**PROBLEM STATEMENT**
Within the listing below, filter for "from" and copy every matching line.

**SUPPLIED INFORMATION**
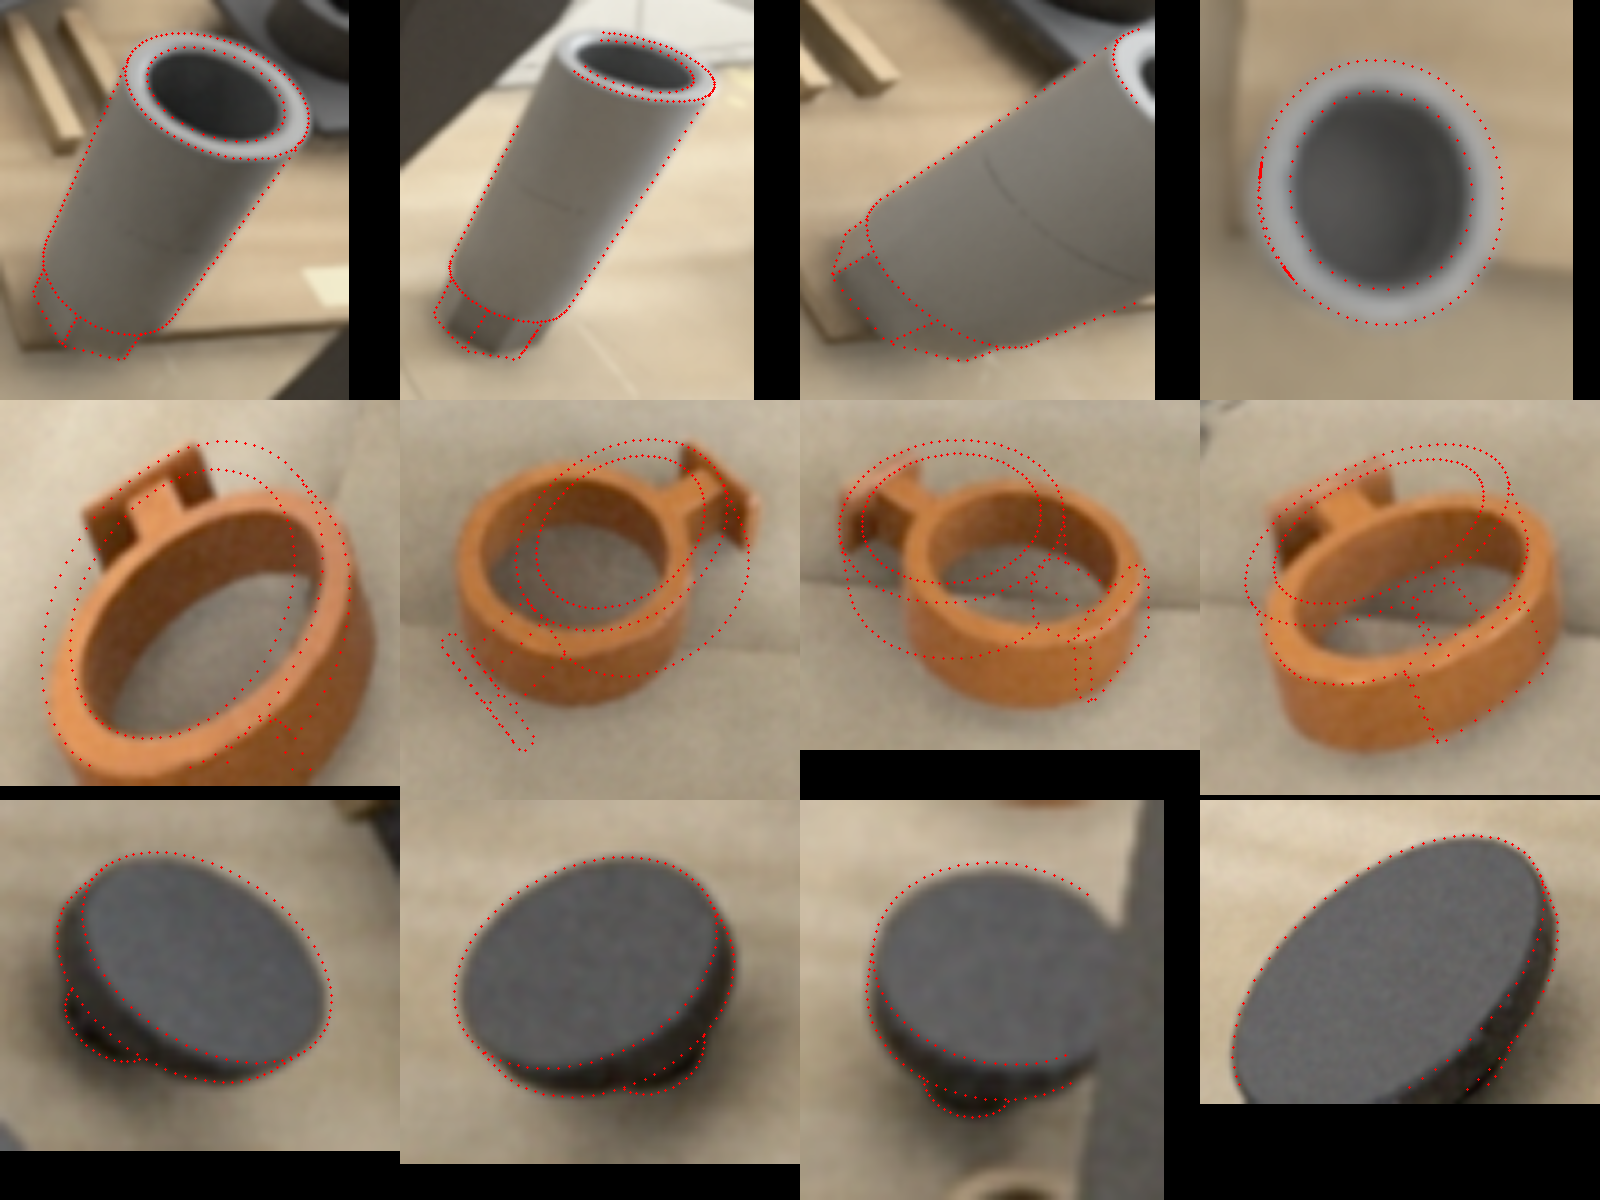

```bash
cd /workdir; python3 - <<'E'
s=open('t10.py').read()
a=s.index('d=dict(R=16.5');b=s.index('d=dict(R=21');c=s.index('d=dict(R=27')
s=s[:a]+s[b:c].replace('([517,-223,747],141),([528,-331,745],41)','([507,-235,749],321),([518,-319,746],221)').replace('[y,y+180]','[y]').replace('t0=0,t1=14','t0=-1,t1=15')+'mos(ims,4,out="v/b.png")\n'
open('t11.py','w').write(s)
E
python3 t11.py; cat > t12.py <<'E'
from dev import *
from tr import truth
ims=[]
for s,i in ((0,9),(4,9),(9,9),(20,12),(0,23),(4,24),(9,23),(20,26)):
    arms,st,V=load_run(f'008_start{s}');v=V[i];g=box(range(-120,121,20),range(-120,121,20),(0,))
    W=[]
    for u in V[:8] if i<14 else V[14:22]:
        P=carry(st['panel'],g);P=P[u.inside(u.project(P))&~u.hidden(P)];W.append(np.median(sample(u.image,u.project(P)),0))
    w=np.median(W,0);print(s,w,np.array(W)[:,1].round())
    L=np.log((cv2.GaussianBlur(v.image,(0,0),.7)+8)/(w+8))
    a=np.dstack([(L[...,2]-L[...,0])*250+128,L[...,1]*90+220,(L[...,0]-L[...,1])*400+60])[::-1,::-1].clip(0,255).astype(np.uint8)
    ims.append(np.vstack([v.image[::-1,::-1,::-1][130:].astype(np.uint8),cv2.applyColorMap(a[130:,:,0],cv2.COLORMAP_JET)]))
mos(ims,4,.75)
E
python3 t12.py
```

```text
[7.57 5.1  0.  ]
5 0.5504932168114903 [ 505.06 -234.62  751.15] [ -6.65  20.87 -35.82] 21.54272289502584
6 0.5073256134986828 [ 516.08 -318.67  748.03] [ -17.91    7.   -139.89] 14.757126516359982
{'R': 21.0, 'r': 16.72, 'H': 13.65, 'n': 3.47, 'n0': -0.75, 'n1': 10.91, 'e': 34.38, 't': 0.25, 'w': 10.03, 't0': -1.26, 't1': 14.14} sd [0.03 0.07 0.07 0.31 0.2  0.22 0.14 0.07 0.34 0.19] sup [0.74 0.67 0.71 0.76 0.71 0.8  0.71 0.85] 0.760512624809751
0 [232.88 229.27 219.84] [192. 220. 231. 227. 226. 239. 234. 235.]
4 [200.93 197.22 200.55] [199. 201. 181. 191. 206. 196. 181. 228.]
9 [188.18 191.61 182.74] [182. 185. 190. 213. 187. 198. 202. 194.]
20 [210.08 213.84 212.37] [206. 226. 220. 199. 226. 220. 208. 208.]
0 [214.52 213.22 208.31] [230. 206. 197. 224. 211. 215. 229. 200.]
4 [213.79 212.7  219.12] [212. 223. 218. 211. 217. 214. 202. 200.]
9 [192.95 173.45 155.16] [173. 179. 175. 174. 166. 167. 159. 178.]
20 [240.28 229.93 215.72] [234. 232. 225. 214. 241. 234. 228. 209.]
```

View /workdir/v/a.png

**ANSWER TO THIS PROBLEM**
from dev import *
from tr import truth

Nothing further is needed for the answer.